Apple is planning updated iPad Pro models in both 11-inch and 13-inch sizes for spring 2027, and the chip inside could determine whether buyers get a meaningful AI upgrade or a more modest speed boost.
The new iPads will arrive without a redesign. Apple is keeping the existing form factor and concentrating on what happens under the hood. That puts the chip decision at the center of the story.
Apple is developing both M6 and M7 processors on its new 2-nanometer manufacturing process. The M6 is expected to land later this year inside a refreshed 14-inch MacBook Pro.
The M7, which carries additional AI-specific hardware that the M6 lacks, is targeting a first-half 2027 release.
If that timeline holds, the spring iPad Pro could carry the M7. If production runs behind schedule, Apple will use the M6 instead.
With no official confirmation on which processor will power the device, potential buyers face two very different performance outcomes.
The M7’s AI optimizations are designed to run more on-device processing locally, which affects how Apple Intelligence features perform without relying on cloud connections.
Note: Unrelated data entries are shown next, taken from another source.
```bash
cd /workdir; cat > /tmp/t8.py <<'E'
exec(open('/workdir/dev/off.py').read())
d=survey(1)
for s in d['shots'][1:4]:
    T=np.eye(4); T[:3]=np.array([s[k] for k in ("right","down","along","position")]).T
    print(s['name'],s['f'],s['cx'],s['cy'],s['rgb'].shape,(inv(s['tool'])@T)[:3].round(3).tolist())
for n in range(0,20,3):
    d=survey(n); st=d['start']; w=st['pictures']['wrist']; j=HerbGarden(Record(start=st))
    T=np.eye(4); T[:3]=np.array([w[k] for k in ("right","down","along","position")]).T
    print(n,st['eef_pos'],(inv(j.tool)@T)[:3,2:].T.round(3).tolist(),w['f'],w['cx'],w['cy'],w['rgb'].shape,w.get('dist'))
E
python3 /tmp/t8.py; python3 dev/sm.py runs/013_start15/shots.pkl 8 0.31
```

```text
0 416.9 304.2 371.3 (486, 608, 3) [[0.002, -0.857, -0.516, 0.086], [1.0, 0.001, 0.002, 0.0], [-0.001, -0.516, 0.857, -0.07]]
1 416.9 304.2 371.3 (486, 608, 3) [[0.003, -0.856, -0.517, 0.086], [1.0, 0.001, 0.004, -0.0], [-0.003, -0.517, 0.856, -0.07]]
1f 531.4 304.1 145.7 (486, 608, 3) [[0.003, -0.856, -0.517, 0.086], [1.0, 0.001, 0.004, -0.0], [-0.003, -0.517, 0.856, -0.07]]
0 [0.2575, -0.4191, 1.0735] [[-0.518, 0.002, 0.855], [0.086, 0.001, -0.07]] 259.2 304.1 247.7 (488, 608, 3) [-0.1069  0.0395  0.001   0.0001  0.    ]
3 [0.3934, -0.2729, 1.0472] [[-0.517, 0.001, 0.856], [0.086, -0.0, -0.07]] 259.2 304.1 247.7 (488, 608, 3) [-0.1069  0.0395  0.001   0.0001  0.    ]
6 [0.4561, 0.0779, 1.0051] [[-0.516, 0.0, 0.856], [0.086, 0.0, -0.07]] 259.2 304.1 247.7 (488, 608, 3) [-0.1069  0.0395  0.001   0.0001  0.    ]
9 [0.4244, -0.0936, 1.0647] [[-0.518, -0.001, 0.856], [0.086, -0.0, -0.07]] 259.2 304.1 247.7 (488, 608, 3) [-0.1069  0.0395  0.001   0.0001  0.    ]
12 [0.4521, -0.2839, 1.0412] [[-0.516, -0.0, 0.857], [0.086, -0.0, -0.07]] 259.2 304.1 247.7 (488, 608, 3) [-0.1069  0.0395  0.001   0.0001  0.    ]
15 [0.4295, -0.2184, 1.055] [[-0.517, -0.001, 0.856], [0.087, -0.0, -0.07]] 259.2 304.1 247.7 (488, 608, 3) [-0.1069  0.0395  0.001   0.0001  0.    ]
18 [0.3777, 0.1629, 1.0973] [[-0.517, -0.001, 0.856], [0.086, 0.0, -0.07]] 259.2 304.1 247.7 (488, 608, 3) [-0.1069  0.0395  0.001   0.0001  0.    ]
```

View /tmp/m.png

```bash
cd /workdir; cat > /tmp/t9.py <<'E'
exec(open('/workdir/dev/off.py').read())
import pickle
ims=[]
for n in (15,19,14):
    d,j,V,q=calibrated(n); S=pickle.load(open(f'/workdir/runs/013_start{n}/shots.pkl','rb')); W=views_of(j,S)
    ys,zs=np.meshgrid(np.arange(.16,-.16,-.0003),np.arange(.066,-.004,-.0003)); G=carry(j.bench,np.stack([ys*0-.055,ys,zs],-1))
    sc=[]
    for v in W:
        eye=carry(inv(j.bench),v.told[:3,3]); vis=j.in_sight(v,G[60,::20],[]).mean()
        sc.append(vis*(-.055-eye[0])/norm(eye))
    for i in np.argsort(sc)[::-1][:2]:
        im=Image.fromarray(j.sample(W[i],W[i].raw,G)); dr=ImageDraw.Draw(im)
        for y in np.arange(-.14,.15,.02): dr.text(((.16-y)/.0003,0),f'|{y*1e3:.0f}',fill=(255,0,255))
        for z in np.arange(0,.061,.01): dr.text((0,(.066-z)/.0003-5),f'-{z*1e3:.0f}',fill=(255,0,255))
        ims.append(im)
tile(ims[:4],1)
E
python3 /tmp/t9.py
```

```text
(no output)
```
Apple engineers have been evaluating a vapor chamber cooling system for the iPad Pro line. Vapor chambers manage heat more efficiently than conventional methods, allowing chips to sustain higher performance over longer periods without throttling.
Whether this system makes it into the final product has not been confirmed, but its presence in testing suggests Apple is trying to close the gap between iPad Pro performance ceilings and what the chip can theoretically deliver.
For professionals who use iPad Pro for video editing, music production, or running AI-heavy apps, sustained performance under load matters more than peak benchmark numbers.
A device that maintains speed through a two-hour project is a different experience from one that slows down after twenty minutes.
Apple is expected to launch the iPhone 18, iPhone 18e, and a second-generation iPhone Air in the same spring 2027 window.
Releasing the iPad Pro alongside that group would give Apple a coordinated product push rather than a standalone tablet update.
It also means buyers comparing options across Apple’s lineup would be doing so at the same time, with the latest chips available across multiple devices simultaneously.
Anyone currently holding an M4 iPad Pro, which launched in 2025, would be looking at roughly two years between upgrades by the time the new model ships. Apple has historically refreshed the iPad Pro on cycles around that length.
The current M5 models, which saw a price increase last week alongside several other Apple products, are still on sale.